If someone you know has gained weight over the past year, it’s definitely not a good idea to comment on it. Their body is their business, not yours. You’re not doing them any favours by pointing out the change. Don’t make the mistake of thinking that you’re doing it for “their own good” or with their health in mind.

People can be unhealthy at any weight, and I should know. I was diagnosed with osteopenia, the step before incurable osteoporosis, in my spine when I was dangerously underweight. I had no energy, my hair and nails were damaged and I had wasted muscles in my arms. Thinness does not equal health. 

Fatphobia, a form of bigotry that equates fatness with ugliness, lack of self-control, immorality and poor health, has deep roots in anti-Black racism and white supremacy. This goes back to when racist pseudoscience was in vogue.
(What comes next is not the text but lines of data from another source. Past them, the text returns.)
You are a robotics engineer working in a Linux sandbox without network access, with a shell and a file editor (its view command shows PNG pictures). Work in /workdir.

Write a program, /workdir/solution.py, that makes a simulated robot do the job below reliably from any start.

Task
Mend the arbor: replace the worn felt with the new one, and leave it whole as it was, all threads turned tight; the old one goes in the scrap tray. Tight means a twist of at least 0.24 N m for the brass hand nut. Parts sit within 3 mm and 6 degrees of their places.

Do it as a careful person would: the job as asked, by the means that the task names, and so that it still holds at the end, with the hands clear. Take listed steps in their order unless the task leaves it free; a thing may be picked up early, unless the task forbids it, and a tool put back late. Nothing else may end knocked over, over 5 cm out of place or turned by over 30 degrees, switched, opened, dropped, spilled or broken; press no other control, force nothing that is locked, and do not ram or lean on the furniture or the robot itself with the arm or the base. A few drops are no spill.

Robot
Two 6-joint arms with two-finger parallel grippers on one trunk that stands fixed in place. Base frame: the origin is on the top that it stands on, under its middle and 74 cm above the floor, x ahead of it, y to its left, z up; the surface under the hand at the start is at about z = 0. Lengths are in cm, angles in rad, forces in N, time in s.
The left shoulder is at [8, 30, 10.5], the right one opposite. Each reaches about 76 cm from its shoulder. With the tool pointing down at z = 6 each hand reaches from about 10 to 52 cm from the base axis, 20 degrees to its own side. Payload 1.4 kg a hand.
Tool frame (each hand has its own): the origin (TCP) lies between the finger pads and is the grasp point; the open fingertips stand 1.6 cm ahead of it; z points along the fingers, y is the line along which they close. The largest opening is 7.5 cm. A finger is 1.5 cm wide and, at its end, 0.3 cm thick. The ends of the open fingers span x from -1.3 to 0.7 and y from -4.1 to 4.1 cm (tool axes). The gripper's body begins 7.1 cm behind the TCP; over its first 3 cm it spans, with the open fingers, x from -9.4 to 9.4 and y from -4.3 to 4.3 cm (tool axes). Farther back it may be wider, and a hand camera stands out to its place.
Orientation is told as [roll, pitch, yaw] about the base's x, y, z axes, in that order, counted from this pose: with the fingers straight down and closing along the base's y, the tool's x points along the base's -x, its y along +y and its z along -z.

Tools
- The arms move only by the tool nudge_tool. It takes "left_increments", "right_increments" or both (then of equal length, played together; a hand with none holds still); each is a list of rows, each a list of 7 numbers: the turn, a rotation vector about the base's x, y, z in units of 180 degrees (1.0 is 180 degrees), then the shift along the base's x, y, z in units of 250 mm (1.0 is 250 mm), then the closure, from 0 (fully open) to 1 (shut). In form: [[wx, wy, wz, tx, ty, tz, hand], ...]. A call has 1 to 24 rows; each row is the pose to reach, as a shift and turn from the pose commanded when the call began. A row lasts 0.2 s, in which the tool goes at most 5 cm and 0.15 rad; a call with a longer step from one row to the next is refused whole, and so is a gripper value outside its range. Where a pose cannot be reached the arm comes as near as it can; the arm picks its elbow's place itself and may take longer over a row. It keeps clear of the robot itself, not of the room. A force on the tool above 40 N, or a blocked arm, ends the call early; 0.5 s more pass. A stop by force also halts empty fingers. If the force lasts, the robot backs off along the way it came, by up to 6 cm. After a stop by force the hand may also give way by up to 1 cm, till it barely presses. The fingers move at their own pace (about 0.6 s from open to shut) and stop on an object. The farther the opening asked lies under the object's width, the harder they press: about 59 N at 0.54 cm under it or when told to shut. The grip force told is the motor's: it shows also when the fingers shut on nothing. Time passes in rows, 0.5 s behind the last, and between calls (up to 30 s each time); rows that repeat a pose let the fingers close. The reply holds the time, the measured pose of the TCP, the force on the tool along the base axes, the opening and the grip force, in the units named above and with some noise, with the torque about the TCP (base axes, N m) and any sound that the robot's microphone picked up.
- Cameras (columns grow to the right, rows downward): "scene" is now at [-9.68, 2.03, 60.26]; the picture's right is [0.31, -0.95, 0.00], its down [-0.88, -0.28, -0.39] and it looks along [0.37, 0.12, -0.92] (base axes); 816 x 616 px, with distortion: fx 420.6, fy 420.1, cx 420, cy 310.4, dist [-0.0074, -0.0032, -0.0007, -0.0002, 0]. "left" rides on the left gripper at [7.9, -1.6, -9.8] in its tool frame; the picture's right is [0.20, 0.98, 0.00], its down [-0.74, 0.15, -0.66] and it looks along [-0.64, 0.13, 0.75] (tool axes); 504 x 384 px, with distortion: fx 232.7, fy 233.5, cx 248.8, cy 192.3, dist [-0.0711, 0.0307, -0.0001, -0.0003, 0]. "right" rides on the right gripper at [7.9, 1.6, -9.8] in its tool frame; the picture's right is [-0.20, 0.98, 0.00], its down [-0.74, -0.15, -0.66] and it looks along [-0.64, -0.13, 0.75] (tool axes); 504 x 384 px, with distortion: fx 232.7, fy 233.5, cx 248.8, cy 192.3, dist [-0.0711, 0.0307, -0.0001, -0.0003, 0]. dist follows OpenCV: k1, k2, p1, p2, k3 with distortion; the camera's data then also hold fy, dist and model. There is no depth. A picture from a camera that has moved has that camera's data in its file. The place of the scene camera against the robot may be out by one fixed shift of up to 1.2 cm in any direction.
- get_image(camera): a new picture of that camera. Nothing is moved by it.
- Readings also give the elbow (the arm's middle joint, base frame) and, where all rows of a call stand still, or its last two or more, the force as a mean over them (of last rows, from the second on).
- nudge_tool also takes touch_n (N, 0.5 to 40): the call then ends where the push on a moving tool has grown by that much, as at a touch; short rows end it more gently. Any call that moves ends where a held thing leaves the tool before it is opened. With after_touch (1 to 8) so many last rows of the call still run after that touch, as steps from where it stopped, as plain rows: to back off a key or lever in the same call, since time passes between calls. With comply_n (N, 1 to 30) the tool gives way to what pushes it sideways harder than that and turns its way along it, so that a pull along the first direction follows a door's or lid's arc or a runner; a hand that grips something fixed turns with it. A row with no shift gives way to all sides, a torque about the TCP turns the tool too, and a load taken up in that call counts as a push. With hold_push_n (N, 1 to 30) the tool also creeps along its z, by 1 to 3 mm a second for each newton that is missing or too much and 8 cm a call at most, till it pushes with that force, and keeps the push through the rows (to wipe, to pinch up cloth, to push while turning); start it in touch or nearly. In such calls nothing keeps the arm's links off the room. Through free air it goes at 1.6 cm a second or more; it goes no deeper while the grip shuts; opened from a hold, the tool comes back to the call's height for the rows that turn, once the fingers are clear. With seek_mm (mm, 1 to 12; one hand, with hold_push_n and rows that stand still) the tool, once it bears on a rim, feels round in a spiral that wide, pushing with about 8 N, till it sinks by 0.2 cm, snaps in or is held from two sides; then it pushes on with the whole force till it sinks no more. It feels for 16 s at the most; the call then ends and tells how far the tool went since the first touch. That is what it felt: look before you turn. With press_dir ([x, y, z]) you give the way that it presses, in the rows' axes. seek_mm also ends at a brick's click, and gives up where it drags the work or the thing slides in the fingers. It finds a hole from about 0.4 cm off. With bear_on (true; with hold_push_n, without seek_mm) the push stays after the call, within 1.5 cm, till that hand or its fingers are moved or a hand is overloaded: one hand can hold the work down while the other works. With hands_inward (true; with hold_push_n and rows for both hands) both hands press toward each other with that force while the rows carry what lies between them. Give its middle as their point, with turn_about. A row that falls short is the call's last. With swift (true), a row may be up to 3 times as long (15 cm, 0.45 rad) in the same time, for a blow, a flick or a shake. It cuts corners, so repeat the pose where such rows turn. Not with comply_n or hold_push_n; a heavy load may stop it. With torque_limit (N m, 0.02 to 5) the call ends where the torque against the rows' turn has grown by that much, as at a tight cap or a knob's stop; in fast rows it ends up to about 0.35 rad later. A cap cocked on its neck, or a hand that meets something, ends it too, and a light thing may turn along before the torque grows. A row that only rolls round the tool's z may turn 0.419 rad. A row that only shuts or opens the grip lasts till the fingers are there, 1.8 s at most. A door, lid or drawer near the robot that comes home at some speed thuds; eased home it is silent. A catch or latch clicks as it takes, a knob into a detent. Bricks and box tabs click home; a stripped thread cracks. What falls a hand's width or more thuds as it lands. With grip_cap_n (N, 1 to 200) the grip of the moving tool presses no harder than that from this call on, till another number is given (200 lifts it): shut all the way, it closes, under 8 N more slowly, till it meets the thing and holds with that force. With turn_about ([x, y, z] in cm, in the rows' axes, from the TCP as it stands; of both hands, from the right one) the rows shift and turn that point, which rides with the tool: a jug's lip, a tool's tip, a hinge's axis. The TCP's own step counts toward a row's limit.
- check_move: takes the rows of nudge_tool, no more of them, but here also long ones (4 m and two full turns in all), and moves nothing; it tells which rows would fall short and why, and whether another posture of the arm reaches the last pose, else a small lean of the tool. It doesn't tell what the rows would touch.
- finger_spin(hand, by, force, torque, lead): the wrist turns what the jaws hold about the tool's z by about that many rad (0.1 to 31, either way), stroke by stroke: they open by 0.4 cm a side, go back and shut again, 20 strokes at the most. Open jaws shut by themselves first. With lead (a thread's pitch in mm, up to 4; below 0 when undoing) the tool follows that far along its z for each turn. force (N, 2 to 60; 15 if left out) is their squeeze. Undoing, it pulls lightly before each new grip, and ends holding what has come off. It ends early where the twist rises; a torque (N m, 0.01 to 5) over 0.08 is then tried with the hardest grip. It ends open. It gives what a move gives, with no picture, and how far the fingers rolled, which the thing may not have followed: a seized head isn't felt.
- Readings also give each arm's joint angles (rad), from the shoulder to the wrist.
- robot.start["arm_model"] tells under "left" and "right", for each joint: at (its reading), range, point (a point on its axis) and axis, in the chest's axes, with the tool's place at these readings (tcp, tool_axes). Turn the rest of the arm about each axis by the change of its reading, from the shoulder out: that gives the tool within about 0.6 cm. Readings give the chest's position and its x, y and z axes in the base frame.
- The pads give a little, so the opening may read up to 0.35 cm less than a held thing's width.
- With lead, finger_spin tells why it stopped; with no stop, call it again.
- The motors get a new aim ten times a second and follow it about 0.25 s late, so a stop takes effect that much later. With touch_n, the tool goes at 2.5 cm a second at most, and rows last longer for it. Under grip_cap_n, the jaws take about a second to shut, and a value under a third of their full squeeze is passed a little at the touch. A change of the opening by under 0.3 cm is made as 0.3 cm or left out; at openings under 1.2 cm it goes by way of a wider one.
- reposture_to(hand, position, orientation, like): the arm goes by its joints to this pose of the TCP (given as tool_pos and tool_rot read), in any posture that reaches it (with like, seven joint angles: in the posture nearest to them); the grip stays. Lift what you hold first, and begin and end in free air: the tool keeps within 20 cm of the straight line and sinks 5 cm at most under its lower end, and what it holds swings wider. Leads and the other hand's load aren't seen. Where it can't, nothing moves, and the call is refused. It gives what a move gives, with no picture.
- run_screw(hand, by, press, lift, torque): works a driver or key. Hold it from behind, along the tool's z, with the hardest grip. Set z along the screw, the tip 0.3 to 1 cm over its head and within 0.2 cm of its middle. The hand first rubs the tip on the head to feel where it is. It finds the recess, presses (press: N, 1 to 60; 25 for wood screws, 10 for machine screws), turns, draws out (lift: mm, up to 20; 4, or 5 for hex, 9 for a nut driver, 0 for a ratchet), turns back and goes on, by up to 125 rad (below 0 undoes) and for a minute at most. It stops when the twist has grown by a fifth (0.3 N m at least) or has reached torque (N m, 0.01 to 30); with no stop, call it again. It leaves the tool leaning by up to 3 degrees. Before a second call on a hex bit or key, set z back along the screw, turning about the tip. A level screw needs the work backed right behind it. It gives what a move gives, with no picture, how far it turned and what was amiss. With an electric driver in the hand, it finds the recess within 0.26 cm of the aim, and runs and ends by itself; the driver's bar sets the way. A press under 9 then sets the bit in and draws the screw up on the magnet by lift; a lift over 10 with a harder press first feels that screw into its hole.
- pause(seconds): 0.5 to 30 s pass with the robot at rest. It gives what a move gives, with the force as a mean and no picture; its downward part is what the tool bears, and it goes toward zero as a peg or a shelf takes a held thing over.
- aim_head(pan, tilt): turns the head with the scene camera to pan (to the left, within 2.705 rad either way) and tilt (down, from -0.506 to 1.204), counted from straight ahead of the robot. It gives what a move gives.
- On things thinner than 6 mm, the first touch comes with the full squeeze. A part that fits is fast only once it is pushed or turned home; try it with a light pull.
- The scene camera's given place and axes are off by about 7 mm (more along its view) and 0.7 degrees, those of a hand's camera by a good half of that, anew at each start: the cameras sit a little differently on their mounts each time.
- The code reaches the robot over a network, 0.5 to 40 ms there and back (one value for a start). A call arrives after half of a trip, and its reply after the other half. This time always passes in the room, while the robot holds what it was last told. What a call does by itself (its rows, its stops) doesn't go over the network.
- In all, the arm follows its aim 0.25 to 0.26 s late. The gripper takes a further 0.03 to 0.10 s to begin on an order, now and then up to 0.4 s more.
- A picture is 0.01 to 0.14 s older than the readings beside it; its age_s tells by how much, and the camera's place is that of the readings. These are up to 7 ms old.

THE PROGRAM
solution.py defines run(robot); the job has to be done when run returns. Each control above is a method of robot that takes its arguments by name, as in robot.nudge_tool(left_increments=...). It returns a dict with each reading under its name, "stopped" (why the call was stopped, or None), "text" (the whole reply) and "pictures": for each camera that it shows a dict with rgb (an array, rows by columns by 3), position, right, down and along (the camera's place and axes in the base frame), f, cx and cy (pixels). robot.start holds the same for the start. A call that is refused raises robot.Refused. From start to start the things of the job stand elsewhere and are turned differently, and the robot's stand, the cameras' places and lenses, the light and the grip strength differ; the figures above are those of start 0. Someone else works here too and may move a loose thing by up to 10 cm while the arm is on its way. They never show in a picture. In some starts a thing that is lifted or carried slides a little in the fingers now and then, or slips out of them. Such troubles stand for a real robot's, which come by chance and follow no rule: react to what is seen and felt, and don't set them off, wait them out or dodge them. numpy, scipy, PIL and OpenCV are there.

People of colour are still routinely shamed and discriminated against for their weight, in the medical community and in wider society. This ties into how POC have been blamed for their greater vulnerability to Covid-19, when racism and racial inequality are the risk factor for the disease.

So before you buy into toxic diet culture this coming January, remember that fatphobia is not only rooted in racism, but inextricably linked to ableism and class politics.

When people’s routines, all over the world, are thrown out of kilter due to the impact of a global pandemic, it’s likely that many people’s weight will have changed. Don’t comment on someone’s weight, whatever the situation, but particularly don’t shame them in the midst of a pandemic.

And as for me, I might not be as slim as I once was, but I’m still here and still fighting to see myself as more than my size. 

Harriet Williamson is a writer, artist and activist, based in London.